宋仕章开口说到:“好,就算资料的事你能解释清楚,那么这件事呢?”他伸手把一沓资料摊开推到了陈励东的面前,“这是你名下的一张银行卡的交易记录,上面显示不久前你新开的这个账户忽然有了大量的现金流入,然后没过多久又转了出去,而购买的东西,却是一批鸡蛋。你能解释一下吗?”
薛曜丞勾着嘴角笑了笑:“我也很想知道陈团长是什么时候开始做起了鸡蛋贸易,这么多现金,足够买下A市全部的鸡蛋,请问,你的仓库在哪里呢?还是说根本什么都没有,这不过是一场虚假的交易,目的就是为了洗钱?你还能解释的清楚吗?”
问题一个接一个,换其他人早慌了。
陈励东一开始也有些惊讶,他怎么从来不知道这件事?他的卡全部带在身上,并没有发生丢失的情况。如果有这么大的动静,他不可能不知道。
那么……
他的视线落到了那份资料上,开户行是内地的银行没错,但是第一笔资金的来源却是法国的一家投行,然后从他账上过户,在购买了一批所谓的鸡蛋之后又迅速花了出去。

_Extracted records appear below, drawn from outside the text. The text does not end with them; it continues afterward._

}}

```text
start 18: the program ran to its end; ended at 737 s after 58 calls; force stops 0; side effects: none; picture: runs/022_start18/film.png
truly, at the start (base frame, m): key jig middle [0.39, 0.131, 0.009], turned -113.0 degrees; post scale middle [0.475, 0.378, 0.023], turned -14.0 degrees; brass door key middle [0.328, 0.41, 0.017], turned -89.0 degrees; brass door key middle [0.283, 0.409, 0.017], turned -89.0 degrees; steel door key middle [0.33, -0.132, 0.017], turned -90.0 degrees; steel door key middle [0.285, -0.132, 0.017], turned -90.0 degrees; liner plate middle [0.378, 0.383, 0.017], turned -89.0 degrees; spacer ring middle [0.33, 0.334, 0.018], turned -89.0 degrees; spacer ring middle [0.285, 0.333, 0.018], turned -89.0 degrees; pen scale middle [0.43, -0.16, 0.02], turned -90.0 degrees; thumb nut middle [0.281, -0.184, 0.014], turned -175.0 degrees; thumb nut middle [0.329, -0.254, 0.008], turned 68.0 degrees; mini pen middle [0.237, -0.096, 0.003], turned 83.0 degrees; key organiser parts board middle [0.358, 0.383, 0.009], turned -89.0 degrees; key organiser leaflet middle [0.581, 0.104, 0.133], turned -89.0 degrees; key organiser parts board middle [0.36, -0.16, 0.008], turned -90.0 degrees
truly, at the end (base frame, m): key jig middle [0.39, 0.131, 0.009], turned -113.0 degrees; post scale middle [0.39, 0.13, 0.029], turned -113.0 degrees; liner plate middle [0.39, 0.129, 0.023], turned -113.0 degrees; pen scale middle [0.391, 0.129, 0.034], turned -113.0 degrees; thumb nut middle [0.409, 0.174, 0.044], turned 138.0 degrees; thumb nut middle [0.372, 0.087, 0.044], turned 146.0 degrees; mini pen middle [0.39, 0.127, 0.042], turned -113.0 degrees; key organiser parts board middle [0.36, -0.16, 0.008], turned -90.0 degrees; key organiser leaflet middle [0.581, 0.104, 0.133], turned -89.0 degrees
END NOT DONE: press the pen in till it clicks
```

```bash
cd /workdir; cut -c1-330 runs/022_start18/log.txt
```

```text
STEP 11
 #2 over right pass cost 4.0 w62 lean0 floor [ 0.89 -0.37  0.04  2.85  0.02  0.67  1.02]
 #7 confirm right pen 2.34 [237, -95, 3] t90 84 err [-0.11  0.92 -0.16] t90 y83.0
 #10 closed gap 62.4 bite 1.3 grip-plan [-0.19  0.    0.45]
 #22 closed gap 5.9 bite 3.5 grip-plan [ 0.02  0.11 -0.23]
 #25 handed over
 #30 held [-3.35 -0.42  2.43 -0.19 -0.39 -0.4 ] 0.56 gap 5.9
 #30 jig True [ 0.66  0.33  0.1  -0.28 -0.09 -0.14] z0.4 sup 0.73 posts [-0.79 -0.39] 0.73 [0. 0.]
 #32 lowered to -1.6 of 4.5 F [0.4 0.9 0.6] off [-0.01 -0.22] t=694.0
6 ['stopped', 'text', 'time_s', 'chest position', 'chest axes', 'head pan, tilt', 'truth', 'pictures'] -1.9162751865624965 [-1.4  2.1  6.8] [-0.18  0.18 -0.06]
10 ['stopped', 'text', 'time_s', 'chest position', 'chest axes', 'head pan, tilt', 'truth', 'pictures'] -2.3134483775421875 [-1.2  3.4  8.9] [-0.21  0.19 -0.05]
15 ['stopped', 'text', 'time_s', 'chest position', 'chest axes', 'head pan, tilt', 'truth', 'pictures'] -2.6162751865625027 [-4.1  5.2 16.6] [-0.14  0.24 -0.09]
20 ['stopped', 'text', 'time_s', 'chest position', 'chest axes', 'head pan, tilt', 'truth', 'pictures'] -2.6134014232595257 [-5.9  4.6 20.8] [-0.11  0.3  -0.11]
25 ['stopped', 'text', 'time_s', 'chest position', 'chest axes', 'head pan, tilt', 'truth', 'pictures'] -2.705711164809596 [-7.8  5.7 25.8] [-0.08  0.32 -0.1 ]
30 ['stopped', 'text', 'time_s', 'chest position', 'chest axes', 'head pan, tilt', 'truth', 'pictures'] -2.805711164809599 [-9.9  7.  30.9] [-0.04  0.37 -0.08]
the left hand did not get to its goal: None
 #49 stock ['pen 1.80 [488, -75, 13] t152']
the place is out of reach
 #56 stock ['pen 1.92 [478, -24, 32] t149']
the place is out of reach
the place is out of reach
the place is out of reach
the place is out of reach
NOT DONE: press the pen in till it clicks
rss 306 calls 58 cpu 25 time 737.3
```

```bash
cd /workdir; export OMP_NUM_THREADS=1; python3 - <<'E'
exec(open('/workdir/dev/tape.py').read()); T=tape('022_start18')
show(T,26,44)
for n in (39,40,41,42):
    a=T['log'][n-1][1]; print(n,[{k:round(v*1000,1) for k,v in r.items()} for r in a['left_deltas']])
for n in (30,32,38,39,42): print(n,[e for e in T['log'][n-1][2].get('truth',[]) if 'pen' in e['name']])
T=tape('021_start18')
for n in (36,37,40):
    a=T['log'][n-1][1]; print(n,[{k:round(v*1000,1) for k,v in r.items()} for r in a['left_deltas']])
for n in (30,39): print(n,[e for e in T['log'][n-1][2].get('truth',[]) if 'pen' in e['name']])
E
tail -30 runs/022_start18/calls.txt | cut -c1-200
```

杨寂染果然说到做到,这一招的确够狠,不用他亲自参与也把他拉入了洗钱的帮派,说他没干过,谁信啊,虽然现在户头上的确没钱,但是发生了资金流动却是不争的事实。
他的身份证现在还在杨寂染那里。说出实情明显不是明智之举,有时候不得不说一些谎言。
把事情的经过全部想了一遍,设想了种种可能,最后他开口说到:“卡的确是我的,但是后来就失窃了,因为种种原因,我没有去挂失,但是你们也不能由此就断定,洗钱的那个人是我。”
他说的合情合理,让人找不出任何破绽。
薛曜丞冷笑了一声:“这张卡是从杨寂染的身上找到的,你的卡在她那里,会不会太巧合了一点?这不由得让人想起你们之前的关系。”
这个问题他之前已经问过杨寂染了,杨寂染说是自己捡的,陈励东说自己丢了,这两个人难道真的没有事先串通好?他是怎么都不相信的。
“随你怎么想,我没有洗钱,这是绝对的。”陈励东一再强调着,洗钱这个罪名有多大他比谁都清楚,和杨寂染牵扯到一起本就情非得已,现在还被牵扯到她的案子里,他必须力挽狂澜,不然陈家就真的要完了。
“事情是不是像你说的那样,我们自然会调查清楚。”陆战柯终于再次开口,虽然他暗地里是支持陈励东的,但是有时候还必须得表一下态。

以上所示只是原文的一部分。